If I refuse to genuflect to this brave new world, it's because the idea of living in communities where applied scientists are unemployed while colonic hydrotherapists thrive isn't particularly enthralling. I'll leave it to the motion obsessed, ever-evolving Ms. Postrel to celebrate that kind of future.
I've found another CIA source that gives the GDP of China in 2003 to be $5,000 per capita "measured on a purchasing power parity basis".
GDP per capita in the U.S. in 2003 was around $37,000.
China has a long way to go before they have an equivalent GDP to ours. IMV, they will never do it without a large evolution toward freedom. A country that is highly free is not a danger to other countries.
Okay, but that was not your original comment.
A 2 bedroom apartment in China would rent for 10 U.S. dollars a month (purchasing power adjusted) because it is a 2 bedroom apartment in a Communist Country.
Cut out a piece of turf in this country, make it communist and then try to rent a room for more than $10 a month, XBoob.
Your premise is false. Your conclusion is false.
Okay, but that was not your original comment.
My original comment was to compare China's GDP per capita with the U.S. GDP per capita.
So instead of it being a $4,400 vs. $37,000 comparison, it was a $5,000 vs. $37,000 comparison.
My point remains the same.
Will China initiate a new Pearl Harbor style attack? And - will we be able to win this one?
Reagan also wasn't averse to using a little protectionism from time to time when necessary. Like in order to save Harley-Davidson from being driven out of business, for example.
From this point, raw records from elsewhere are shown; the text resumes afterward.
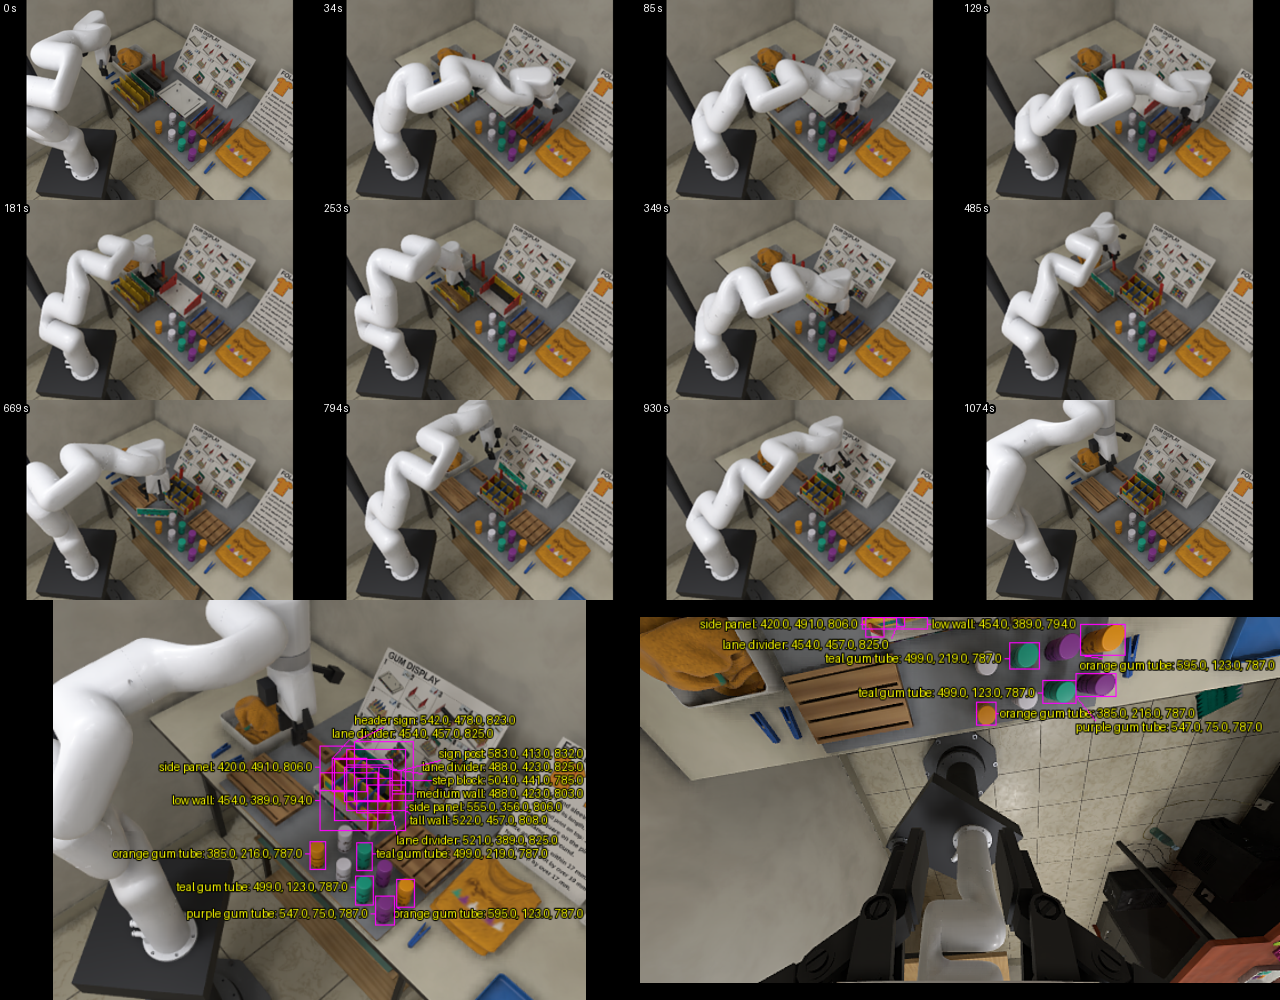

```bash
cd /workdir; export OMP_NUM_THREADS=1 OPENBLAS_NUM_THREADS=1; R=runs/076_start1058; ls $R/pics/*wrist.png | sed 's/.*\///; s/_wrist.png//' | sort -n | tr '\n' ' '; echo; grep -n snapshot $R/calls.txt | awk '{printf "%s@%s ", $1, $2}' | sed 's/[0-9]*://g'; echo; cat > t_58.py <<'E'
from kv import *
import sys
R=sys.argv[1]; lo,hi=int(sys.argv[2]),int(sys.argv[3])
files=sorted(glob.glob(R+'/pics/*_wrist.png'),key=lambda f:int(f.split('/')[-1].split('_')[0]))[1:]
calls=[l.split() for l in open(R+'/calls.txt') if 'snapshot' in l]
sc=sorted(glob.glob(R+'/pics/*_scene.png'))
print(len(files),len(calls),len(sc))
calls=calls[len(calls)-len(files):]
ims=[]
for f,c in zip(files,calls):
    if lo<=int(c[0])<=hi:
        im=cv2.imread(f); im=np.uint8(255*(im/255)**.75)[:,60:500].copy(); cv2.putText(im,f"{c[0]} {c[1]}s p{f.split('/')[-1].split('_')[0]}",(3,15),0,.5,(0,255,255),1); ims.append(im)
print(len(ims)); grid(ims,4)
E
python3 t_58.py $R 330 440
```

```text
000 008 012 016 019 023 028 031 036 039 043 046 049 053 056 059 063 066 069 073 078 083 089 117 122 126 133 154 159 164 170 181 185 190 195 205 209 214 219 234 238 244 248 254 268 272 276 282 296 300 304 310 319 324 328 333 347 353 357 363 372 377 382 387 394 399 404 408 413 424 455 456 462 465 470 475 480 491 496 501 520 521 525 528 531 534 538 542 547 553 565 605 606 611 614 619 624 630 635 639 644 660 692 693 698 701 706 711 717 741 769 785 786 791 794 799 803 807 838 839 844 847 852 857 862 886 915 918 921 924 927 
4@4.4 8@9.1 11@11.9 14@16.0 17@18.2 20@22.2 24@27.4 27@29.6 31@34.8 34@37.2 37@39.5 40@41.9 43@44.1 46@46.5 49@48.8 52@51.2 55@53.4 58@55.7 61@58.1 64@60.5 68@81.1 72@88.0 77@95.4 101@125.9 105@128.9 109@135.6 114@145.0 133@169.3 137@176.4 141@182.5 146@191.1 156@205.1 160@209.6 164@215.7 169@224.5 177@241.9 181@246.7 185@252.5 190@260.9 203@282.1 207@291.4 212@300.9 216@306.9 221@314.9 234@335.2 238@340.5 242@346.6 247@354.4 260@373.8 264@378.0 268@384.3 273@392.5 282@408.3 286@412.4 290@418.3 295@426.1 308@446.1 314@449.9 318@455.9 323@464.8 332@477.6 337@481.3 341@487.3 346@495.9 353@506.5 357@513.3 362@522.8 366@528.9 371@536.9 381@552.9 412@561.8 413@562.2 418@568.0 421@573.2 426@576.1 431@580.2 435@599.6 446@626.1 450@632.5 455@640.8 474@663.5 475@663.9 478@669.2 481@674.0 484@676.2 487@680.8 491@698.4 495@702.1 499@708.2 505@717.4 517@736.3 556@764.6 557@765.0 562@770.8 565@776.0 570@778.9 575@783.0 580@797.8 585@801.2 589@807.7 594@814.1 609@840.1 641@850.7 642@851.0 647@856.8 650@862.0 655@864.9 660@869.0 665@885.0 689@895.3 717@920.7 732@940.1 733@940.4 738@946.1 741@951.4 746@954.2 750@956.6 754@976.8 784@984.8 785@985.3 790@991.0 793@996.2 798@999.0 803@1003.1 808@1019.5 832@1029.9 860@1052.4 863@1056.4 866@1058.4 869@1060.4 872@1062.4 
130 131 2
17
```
Sorry - it is your premis that the purchasing power, when listed in the same currency, is at parity. And it is pretty obvious, if you had a clue. Based on salaries, my driver made $150 per month. So his apartment cost him 6% of his monthly salary. So, an for an equivalent amount of work, an equivalent apartment, at $500 per month, a driver here would have to be paid $8333 per month.
Clue to you -- Cost of Living and Purchasing Power Parity are two different things.
I thought it was obvious.
Per capita usage of steel in this country is four times has high as the per capita use of steel in China. Why don't you look it up?
Ah...but you heard it on the radio -- you are a dupe!